Expanding the Family
Those numbers include more than just the iPod Classic. Over the years, the iPod stopped being a single device and started to be the core of a family of Apple music players and other digital devices. At first the iPod was the solid center of the iPod product line with the smaller Mini, Nano, and Shuffle lines seeming more like cheaper bare-bones alternatives to the original iPod.
Apple continued to upgrade the iPod over the years and it gained features such as a color screen and video playback and for a while it seemed like the iPod would always be Apple's flagship gadget. But then the iPhone arrived in 2007.
The practically button-less touchscreen phone soon became the standard for the design of most iDevices. Apple introduced the iPod Touch the next year for those who wanted the sleek new interface without the AT&T contract. The interface made its way to the iPad (largely derided at launch as just a big iPod Touch) and even to a tiny one-inch screen on the newest generation of iPod Nano. The iPod Classic hung around for those who wanted a dedicated music player but Apple had finally released a device that would outshine the classic MP3 player.
In recent years, the iPod Classic's sales numbers have dropped off as younger, sexier Apple gadgets, such as the iPhone and iPad, have become more popular.

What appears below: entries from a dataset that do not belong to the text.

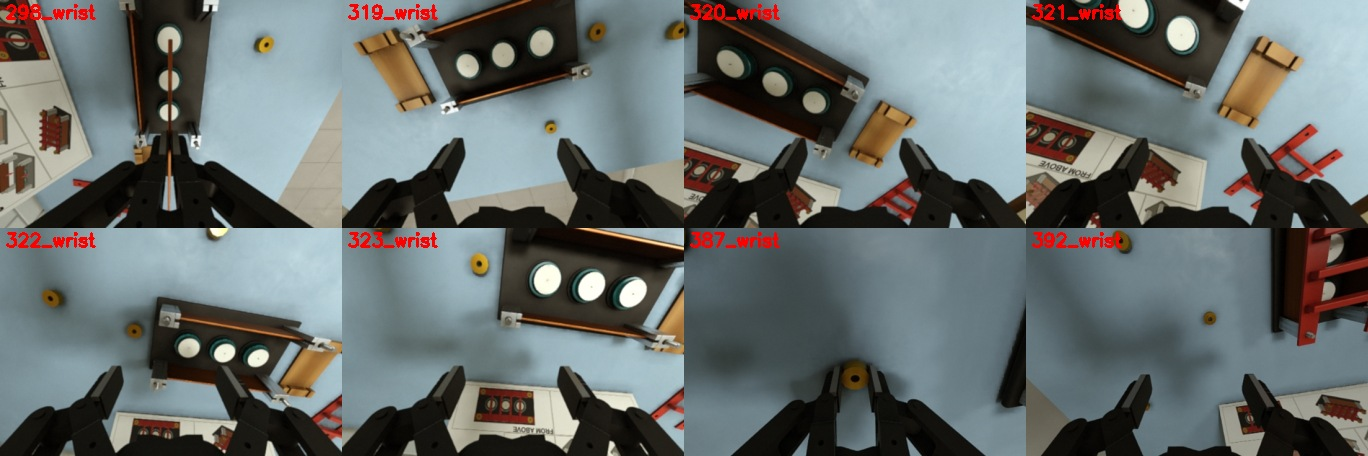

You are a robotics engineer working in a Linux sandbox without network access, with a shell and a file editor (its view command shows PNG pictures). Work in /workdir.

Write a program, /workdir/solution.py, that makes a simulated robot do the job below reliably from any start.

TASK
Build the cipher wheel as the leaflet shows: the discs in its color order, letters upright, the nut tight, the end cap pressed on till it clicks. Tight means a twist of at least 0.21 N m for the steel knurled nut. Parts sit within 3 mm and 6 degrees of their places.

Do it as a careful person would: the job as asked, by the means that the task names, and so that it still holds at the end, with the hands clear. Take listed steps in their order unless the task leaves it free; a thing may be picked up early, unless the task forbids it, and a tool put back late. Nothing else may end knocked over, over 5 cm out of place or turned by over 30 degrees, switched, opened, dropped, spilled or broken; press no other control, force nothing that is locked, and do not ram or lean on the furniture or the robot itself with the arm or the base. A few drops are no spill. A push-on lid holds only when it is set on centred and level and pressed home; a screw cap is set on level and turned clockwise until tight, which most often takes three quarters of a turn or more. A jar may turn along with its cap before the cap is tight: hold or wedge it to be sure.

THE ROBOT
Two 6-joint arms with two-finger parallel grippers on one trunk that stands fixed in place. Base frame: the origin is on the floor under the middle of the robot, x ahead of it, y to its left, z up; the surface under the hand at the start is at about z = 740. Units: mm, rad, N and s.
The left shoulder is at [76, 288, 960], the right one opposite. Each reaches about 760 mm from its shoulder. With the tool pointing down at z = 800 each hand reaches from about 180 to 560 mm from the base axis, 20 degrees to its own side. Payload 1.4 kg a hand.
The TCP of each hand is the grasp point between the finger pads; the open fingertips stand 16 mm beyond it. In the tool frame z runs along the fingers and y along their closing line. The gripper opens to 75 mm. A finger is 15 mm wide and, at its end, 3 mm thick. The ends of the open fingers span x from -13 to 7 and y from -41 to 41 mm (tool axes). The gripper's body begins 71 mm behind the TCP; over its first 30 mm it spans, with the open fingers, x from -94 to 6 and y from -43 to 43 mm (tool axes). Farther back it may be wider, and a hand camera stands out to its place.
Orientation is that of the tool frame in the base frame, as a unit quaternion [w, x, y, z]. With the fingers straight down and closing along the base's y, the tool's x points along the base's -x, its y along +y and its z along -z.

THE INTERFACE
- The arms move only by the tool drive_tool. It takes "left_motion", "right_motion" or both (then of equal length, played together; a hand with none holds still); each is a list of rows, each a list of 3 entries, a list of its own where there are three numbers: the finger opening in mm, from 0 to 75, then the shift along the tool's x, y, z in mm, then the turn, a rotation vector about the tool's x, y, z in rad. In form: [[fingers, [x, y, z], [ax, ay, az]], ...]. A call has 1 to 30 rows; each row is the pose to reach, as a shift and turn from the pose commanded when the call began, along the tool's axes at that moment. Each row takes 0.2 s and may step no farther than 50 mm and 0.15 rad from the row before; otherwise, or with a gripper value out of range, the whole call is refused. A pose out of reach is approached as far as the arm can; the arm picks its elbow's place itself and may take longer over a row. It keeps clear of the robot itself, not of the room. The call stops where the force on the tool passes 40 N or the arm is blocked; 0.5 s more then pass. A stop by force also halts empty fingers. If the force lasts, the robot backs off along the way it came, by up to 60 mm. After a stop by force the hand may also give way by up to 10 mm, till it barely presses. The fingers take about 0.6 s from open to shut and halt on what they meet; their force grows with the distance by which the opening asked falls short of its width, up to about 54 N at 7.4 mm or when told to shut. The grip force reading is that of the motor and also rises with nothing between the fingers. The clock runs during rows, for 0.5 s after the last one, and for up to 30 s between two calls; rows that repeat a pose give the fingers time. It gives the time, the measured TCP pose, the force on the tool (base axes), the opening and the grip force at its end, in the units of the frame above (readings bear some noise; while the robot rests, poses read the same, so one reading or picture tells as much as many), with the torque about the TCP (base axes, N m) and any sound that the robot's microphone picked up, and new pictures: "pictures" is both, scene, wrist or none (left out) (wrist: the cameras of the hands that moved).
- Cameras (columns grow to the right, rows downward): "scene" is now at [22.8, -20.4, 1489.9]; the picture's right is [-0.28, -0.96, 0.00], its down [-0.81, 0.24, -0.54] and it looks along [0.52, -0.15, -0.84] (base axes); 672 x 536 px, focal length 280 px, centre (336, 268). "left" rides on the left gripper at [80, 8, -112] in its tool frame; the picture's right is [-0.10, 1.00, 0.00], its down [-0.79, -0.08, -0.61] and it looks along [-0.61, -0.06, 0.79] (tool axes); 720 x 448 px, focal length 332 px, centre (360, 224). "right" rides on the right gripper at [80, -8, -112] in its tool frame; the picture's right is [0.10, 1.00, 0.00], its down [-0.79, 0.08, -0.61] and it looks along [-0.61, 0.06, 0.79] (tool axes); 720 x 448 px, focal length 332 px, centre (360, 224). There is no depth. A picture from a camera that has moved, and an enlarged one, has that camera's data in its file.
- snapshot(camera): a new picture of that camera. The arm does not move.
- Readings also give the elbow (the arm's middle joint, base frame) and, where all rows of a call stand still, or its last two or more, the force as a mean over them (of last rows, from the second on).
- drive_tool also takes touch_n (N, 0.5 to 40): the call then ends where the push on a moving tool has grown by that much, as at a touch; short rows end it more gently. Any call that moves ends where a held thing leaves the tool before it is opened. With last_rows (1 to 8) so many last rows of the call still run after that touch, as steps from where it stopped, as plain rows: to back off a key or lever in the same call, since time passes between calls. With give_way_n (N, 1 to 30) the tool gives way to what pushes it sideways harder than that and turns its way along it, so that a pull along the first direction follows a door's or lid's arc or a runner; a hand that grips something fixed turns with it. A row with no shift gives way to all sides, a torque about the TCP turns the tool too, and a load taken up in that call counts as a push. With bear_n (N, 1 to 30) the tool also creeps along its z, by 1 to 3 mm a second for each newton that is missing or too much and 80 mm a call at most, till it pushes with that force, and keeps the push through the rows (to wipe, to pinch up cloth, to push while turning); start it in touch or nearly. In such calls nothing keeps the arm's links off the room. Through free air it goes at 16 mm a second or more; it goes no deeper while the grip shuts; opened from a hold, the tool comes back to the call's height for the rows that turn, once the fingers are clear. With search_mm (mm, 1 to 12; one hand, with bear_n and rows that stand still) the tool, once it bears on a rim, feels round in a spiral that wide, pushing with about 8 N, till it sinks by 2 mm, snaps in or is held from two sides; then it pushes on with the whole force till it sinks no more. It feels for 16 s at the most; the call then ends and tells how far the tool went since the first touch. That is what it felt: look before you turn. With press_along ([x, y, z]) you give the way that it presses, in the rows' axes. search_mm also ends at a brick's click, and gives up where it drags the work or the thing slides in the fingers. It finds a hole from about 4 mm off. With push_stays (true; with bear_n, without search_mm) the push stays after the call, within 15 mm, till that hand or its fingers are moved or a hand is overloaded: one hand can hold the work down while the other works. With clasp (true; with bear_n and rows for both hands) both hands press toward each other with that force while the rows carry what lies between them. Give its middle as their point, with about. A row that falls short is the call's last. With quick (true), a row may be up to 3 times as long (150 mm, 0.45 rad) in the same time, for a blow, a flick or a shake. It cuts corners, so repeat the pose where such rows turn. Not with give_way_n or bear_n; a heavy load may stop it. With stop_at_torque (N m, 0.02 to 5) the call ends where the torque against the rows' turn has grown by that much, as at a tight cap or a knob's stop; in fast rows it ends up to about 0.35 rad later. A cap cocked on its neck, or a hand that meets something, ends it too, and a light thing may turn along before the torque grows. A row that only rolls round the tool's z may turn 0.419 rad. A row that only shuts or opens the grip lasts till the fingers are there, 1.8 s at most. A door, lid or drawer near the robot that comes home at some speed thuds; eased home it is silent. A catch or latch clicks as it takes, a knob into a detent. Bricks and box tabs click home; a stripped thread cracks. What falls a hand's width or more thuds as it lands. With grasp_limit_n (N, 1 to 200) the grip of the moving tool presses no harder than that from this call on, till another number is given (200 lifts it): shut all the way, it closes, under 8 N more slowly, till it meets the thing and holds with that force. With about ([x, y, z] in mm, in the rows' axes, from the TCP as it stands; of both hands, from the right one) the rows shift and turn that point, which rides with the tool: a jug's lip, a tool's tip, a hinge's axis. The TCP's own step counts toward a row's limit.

As more consumers put their music on their phones and tablets, or even stream it using services such as Spotify, the iPod seems increasingly out-dated.
Still, the iPod Classic moves enough units to hold its place in the iDevice line. But Apple's interest in the device has waned--in fact, Apple hasn't even refreshed the iPod Classic's hardware since September 2009, which is basically an eternity for an Apple product.
Beginning of the End
The beginning of the end for the iPod Classic was the rise of flash storage. For years, the iPod Classic banked on a huge physical hard drive that allowed users to store massive amounts of content. Soon, however, flash storage will change that.
Experts say the real turning point will come when Apple is able to release a 128GB iPod Touch. The 128GB threshold is enough space for Apple to court most customers, even those who have a lot of music. If Apple expands the storage space of the Touch to over 100GB at next week's press event, the iPod Classic's 10-year-reign as the world's most popular MP3 player will probably be over.
But, even if the iconic iPod Classic dies, you'll still be able to see its influence in the tech DNA of almost every device Apple sells.